Charles Sturt made a pencil sketch of the area in 1844 and noted iron ore along an isolated hill. In 1866 the Mount Gipps sheep station named their paddock, which embraced the lode outcrop, Broken Hill. However, the hill was thought to be mullock. On 5 September 1883, a Mount Gipps boundary rider named Charles Rasp staked a claim on the outcrop because it looked like tin oxide as described in his prospecting guide book. With six others he staked the entire outcrop. In 1884, the syndicate reorganized as the Broken Hill Mining Company. Horn silver was discovered in 1885 and the Broken Hill Proprietary Company Limited was incorporated.

Charles Rasp discovered the gossan or weathered sulfide outcrop of massive lead-zinc sulfides on a feature known as Broken Hill. Rasp reported finding massive galena, sphalerite, cerussite and other oxide minerals, but was most concerned with the galena, a primary source of lead. His reports, believed exaggerated at the time, of masses of lead in the desert, soon proved true and sparked a 'lead rush' similar to gold rushes.

=== Exploitation ===

Broken Hill was exploited initially by small prospectors working the gossan for easily won galena, and soon dozens of shafts were sunk. Ore was carted to South Australia by camel trains, wagons and pack mules. A major secondary source of income became apparent, with extremely high silver grades recovered, including native silver, and other rare silver minerals present in abundance.

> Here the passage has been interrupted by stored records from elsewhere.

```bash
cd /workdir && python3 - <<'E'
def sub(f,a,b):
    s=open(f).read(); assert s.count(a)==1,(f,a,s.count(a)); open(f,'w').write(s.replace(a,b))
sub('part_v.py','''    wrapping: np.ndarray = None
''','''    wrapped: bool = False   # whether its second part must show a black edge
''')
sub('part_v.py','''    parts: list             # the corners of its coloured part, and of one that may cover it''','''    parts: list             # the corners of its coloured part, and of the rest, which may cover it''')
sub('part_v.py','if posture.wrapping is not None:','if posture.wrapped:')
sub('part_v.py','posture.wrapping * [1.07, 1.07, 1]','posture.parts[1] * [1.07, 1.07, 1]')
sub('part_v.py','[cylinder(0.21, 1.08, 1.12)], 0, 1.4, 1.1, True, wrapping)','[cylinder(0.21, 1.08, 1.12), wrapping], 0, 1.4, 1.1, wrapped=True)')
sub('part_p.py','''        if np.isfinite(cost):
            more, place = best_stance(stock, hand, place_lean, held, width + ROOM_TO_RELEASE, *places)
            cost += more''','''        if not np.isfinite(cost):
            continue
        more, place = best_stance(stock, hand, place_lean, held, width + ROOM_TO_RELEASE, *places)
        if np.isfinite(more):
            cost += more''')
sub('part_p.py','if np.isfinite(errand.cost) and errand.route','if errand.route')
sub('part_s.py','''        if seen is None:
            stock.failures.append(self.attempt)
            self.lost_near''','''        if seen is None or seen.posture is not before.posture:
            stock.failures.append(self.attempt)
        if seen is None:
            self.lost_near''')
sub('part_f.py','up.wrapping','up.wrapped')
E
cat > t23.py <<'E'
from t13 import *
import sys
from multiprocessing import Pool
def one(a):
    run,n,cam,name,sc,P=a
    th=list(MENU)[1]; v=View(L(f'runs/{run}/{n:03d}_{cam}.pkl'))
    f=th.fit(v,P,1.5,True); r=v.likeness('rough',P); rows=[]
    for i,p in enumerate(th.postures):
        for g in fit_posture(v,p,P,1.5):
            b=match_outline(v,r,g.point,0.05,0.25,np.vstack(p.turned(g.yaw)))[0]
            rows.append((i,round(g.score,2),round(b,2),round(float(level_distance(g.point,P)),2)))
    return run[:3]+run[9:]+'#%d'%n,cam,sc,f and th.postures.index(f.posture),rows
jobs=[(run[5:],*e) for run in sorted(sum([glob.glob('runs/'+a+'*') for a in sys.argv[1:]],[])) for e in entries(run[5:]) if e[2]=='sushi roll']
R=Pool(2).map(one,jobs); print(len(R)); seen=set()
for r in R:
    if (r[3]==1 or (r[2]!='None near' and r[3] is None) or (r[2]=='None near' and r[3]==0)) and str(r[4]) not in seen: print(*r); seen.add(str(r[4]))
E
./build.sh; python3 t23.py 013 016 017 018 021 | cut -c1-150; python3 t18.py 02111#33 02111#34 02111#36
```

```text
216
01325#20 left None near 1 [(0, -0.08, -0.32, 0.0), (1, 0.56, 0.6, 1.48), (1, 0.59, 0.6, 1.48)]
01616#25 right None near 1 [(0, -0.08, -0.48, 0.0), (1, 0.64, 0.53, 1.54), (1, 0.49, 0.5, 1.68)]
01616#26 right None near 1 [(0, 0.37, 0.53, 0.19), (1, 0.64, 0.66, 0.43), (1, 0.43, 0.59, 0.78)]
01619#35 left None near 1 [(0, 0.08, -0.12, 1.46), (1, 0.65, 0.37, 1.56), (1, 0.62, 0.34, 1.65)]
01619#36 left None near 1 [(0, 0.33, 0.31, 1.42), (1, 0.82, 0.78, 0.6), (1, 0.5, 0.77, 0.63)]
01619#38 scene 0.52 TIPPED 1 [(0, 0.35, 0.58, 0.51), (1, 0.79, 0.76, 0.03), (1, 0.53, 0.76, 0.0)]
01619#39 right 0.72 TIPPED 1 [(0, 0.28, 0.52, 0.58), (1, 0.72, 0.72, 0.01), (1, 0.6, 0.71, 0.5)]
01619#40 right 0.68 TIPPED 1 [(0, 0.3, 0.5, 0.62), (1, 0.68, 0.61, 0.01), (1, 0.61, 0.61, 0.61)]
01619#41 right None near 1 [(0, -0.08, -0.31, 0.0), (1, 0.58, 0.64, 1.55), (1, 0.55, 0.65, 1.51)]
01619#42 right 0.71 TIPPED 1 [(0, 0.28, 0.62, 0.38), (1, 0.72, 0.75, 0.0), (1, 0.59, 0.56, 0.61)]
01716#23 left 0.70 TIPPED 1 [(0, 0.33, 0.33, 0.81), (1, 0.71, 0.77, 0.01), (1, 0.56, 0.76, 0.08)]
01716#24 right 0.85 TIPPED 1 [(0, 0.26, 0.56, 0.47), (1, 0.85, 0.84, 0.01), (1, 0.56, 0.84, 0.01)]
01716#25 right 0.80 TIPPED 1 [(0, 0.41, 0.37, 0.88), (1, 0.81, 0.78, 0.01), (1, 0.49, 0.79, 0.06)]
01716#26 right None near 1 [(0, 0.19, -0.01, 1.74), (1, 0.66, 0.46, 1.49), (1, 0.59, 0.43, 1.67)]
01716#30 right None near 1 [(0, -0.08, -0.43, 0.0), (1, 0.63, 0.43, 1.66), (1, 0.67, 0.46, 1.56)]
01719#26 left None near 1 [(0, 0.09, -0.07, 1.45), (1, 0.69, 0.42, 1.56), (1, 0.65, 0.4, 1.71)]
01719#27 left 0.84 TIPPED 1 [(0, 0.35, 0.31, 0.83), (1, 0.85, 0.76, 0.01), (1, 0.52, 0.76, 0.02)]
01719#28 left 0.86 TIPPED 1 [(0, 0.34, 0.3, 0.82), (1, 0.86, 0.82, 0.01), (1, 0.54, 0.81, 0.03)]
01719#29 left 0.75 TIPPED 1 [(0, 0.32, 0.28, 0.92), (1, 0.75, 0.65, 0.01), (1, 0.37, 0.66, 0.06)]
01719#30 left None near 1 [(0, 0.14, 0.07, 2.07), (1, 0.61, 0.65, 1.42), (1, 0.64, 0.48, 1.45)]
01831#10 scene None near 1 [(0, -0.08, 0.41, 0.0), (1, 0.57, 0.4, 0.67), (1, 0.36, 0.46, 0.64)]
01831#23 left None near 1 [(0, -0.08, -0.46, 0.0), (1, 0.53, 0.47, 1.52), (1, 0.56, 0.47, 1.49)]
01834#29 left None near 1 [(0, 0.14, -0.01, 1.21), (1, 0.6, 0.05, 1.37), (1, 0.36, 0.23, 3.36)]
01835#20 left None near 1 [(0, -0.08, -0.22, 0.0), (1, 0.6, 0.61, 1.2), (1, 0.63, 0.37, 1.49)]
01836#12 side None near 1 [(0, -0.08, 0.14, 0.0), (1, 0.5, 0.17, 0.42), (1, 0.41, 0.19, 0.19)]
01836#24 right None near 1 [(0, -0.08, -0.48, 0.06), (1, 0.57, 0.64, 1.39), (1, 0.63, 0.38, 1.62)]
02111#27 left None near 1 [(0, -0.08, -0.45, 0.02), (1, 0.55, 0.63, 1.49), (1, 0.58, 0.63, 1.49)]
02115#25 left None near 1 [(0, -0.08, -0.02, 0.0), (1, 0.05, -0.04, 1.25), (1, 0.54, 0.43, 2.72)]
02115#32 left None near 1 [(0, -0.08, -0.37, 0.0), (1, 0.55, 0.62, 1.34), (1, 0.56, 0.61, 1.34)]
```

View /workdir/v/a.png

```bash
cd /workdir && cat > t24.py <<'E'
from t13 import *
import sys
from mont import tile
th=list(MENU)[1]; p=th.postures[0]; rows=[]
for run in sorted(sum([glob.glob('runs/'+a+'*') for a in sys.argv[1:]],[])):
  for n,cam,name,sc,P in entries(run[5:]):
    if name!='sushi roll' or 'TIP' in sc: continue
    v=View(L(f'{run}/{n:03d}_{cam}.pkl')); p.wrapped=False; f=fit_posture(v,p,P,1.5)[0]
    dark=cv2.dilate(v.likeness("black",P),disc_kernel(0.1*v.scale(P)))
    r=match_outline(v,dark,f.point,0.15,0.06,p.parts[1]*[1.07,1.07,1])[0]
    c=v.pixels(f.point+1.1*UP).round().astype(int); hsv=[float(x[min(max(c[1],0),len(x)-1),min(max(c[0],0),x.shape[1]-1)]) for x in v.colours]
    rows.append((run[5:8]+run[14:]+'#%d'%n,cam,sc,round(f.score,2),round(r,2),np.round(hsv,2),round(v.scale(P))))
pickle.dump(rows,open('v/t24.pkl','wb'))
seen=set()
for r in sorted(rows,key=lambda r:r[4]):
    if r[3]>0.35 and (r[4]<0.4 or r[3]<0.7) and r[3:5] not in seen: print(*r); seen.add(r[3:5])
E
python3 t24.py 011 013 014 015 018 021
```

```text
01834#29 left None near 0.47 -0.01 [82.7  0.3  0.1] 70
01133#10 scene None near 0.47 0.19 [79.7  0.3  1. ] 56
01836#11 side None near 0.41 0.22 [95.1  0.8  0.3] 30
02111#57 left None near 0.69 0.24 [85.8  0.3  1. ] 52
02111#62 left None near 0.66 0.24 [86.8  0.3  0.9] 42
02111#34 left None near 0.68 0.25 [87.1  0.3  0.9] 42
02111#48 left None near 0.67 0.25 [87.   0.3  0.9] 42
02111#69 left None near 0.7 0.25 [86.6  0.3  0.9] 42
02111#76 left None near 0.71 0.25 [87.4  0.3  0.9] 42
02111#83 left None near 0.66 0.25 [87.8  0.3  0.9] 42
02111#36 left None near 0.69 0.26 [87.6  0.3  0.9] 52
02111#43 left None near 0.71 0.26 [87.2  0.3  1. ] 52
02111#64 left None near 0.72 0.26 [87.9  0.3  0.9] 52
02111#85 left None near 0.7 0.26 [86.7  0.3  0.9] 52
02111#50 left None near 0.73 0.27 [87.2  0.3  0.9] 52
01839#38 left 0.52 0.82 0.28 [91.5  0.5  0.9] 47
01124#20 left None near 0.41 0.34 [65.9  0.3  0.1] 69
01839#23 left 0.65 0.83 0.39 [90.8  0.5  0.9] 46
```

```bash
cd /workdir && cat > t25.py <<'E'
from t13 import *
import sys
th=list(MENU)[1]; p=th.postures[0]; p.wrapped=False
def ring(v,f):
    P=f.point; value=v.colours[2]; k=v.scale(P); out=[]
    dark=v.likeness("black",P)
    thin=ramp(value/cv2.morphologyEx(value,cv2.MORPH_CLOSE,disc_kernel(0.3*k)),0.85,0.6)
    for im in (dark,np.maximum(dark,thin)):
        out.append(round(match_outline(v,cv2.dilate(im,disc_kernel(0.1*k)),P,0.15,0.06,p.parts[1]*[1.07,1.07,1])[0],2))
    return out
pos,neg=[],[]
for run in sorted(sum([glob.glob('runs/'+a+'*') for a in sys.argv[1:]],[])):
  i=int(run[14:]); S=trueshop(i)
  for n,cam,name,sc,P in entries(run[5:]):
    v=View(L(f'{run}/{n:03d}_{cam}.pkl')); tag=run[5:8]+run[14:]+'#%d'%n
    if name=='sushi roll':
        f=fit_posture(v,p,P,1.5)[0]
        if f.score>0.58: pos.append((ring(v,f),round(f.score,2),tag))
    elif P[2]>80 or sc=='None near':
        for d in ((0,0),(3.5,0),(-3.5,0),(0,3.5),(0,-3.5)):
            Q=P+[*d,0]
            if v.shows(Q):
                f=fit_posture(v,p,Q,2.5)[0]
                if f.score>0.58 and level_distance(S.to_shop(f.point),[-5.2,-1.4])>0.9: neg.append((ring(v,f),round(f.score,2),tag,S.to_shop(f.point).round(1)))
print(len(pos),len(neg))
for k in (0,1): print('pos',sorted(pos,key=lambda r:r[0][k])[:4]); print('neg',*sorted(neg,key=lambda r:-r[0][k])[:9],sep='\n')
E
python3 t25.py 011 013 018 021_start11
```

Open-pit mining of silver oxide ores was the norm from 1885 to 1898, with local smelting. From 1898 until 1915, the lead-zinc-silver sulfide minerals were developed with the concentrates treated overseas. Starting in 1915, the concentrates were treated entirely in Australia. The central part of the lode was depleted by 1940 and production was concentrated in the north and south ends. Properties in the 1950s included North Broken Hill Limited, Broken Hill South Limited, The Zinc Corporation Limited, and New Broken Hill Consolidated Limited. Through 1946, 63.8 million tons of ore have produced 8.6 million tons of lead, 5.2 million tons of zinc, 538 million ounces of silver, and 165,000 ounces of gold.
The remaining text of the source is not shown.